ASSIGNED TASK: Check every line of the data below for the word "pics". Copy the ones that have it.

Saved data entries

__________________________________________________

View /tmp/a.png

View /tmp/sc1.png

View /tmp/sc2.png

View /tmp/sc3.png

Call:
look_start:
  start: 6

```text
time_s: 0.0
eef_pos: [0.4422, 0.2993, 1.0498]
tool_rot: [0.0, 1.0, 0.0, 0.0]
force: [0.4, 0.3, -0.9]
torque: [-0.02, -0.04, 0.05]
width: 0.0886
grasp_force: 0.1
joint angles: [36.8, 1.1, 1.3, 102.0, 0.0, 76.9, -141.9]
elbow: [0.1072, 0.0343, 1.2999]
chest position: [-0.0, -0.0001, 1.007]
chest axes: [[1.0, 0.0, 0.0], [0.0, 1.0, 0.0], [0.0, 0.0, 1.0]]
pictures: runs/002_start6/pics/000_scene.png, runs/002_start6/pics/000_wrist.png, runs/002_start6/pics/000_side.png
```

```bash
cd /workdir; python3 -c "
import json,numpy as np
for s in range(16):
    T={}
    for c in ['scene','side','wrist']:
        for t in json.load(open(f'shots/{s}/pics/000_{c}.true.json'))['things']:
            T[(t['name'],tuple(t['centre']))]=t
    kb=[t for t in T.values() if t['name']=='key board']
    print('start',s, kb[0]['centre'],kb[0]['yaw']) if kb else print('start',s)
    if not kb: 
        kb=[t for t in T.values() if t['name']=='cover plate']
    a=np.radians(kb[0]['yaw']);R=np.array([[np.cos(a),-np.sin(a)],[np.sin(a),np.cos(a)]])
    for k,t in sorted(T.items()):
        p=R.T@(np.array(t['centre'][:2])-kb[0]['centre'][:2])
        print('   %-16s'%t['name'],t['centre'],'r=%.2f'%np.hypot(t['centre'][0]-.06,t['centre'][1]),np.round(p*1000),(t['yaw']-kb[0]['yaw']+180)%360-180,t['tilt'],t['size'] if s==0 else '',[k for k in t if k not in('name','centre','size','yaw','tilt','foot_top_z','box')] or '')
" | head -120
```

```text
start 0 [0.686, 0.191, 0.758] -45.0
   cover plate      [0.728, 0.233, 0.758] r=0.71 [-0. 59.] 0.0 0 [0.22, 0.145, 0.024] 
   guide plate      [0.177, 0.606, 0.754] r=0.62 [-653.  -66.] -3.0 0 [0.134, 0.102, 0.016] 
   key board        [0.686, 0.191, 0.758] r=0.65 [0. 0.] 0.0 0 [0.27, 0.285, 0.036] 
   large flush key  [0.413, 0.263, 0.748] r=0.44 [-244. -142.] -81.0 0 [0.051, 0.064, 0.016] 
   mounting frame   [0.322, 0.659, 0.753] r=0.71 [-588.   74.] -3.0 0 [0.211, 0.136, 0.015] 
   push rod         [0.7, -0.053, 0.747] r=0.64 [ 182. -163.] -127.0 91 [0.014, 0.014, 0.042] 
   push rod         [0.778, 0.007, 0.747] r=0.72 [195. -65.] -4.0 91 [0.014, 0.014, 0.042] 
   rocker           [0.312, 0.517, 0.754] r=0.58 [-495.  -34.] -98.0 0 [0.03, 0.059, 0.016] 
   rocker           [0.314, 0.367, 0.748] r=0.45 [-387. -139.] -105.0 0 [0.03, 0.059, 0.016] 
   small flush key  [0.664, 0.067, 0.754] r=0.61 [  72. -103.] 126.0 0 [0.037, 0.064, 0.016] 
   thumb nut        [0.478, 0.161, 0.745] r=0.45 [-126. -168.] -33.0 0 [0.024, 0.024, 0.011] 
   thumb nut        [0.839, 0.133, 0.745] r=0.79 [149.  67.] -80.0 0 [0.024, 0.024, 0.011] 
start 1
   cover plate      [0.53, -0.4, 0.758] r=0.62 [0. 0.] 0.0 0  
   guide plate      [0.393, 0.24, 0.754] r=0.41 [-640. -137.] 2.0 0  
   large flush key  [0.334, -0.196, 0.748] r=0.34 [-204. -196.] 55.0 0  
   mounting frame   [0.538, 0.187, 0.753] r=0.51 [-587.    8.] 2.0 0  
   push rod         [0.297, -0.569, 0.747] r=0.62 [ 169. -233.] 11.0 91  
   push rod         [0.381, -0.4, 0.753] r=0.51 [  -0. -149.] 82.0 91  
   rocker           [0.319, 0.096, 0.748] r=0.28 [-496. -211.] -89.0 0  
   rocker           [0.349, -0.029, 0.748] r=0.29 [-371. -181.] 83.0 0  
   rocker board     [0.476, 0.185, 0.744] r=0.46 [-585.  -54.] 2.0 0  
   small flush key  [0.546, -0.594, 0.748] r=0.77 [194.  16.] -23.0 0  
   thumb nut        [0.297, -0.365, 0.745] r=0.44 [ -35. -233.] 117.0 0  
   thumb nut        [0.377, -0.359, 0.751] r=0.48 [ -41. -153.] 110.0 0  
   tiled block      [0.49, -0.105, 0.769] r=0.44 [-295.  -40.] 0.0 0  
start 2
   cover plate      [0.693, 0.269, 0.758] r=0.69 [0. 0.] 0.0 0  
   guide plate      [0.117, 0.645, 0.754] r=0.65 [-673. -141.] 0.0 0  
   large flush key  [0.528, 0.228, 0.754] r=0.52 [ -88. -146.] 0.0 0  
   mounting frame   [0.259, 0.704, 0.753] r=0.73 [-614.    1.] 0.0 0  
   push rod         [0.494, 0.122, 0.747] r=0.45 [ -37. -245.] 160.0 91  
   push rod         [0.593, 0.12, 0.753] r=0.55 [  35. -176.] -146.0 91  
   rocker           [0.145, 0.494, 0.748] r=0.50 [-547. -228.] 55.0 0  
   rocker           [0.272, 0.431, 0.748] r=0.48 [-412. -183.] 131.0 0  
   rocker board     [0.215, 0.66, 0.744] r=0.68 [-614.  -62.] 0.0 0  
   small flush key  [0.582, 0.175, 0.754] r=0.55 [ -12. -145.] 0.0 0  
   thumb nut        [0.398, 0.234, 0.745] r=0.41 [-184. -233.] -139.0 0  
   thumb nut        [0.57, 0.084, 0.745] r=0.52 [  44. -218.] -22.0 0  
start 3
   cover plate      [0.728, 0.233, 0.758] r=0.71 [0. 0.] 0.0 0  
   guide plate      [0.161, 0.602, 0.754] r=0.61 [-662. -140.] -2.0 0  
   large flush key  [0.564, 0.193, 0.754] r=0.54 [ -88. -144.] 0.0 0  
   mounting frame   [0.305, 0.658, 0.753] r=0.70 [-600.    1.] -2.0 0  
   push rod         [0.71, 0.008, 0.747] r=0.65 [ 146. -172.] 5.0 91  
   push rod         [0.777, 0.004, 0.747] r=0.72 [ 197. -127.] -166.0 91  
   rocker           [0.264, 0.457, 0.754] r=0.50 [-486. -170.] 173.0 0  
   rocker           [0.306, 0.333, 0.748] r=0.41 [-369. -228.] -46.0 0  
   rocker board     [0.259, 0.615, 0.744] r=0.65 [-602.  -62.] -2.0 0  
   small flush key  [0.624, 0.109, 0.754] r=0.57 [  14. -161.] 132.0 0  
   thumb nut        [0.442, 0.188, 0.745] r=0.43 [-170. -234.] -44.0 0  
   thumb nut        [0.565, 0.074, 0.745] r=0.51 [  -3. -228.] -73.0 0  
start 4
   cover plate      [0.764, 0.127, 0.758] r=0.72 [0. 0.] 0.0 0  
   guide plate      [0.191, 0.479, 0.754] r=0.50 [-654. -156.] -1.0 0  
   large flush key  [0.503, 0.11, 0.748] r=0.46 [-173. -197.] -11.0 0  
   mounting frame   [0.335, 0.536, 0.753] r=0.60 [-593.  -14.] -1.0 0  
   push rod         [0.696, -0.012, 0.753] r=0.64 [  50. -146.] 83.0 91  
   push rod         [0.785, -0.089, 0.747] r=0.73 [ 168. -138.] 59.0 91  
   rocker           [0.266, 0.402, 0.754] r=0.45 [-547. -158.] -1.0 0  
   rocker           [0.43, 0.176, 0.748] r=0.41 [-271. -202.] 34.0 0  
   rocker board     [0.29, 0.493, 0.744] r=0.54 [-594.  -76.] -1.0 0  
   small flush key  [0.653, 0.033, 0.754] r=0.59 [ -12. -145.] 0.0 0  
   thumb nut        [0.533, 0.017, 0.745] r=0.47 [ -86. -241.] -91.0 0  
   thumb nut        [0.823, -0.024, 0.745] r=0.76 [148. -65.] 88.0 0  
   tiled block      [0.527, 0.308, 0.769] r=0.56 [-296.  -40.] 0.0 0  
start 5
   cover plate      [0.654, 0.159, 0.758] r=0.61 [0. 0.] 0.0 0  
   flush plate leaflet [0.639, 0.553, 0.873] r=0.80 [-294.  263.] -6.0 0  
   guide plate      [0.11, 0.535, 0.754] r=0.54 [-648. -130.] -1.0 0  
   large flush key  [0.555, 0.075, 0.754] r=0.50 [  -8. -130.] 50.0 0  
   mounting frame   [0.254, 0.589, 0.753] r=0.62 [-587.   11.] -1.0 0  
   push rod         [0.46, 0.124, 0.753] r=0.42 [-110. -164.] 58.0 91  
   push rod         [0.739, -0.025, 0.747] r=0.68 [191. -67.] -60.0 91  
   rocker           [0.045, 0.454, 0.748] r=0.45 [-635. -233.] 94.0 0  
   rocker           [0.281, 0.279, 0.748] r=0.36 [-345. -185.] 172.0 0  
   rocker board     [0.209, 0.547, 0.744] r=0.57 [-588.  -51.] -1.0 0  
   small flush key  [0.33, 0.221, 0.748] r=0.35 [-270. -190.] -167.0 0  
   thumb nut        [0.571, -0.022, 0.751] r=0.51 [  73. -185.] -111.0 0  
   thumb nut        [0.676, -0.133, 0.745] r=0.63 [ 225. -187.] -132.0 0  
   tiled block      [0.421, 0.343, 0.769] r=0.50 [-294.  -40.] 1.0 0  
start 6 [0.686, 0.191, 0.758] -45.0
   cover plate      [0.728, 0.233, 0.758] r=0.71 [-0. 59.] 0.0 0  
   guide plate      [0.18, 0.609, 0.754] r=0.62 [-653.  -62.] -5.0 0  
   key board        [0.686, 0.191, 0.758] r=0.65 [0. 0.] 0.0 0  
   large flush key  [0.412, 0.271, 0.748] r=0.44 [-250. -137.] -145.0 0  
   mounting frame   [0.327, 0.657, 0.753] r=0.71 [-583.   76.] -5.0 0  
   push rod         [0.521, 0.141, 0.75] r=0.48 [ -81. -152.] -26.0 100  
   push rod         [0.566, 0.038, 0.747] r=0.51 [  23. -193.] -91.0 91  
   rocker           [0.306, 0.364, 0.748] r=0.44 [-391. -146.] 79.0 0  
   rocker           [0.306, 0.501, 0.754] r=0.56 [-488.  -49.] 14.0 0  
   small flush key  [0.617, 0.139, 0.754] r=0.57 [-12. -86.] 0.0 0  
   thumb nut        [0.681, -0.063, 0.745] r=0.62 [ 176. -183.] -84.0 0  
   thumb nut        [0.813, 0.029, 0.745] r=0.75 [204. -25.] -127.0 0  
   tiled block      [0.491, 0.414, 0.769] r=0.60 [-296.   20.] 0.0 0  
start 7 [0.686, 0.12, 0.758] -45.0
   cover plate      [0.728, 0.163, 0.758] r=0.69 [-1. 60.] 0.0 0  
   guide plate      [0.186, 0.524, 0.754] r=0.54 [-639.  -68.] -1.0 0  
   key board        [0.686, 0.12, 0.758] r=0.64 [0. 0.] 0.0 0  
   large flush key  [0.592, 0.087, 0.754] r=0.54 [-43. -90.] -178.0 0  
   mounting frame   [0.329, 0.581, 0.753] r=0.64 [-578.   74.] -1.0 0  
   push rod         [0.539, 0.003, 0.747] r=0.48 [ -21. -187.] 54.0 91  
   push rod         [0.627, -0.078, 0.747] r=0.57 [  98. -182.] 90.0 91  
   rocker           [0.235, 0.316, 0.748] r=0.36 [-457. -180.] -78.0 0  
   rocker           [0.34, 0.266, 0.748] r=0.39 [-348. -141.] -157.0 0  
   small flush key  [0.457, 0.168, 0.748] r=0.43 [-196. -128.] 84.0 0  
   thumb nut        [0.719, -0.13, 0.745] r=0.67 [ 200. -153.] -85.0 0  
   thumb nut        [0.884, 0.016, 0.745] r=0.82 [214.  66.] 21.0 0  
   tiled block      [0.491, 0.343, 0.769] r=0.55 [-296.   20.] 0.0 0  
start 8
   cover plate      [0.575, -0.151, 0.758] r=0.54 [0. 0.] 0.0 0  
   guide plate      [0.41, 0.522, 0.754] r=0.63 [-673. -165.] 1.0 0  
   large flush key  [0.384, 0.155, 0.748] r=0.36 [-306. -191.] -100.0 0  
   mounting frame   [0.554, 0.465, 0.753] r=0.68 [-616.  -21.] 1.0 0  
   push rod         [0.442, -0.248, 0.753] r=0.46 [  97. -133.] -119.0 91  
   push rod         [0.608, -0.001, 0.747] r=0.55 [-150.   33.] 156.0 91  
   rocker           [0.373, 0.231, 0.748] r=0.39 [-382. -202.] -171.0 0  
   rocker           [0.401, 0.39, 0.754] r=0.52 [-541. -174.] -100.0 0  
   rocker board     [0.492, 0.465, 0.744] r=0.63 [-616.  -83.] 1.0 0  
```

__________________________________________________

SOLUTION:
pictures: runs/002_start6/pics/000_scene.png, runs/002_start6/pics/000_wrist.png, runs/002_start6/pics/000_side.png
        for t in json.load(open(f'shots/{s}/pics/000_{c}.true.json'))['things']:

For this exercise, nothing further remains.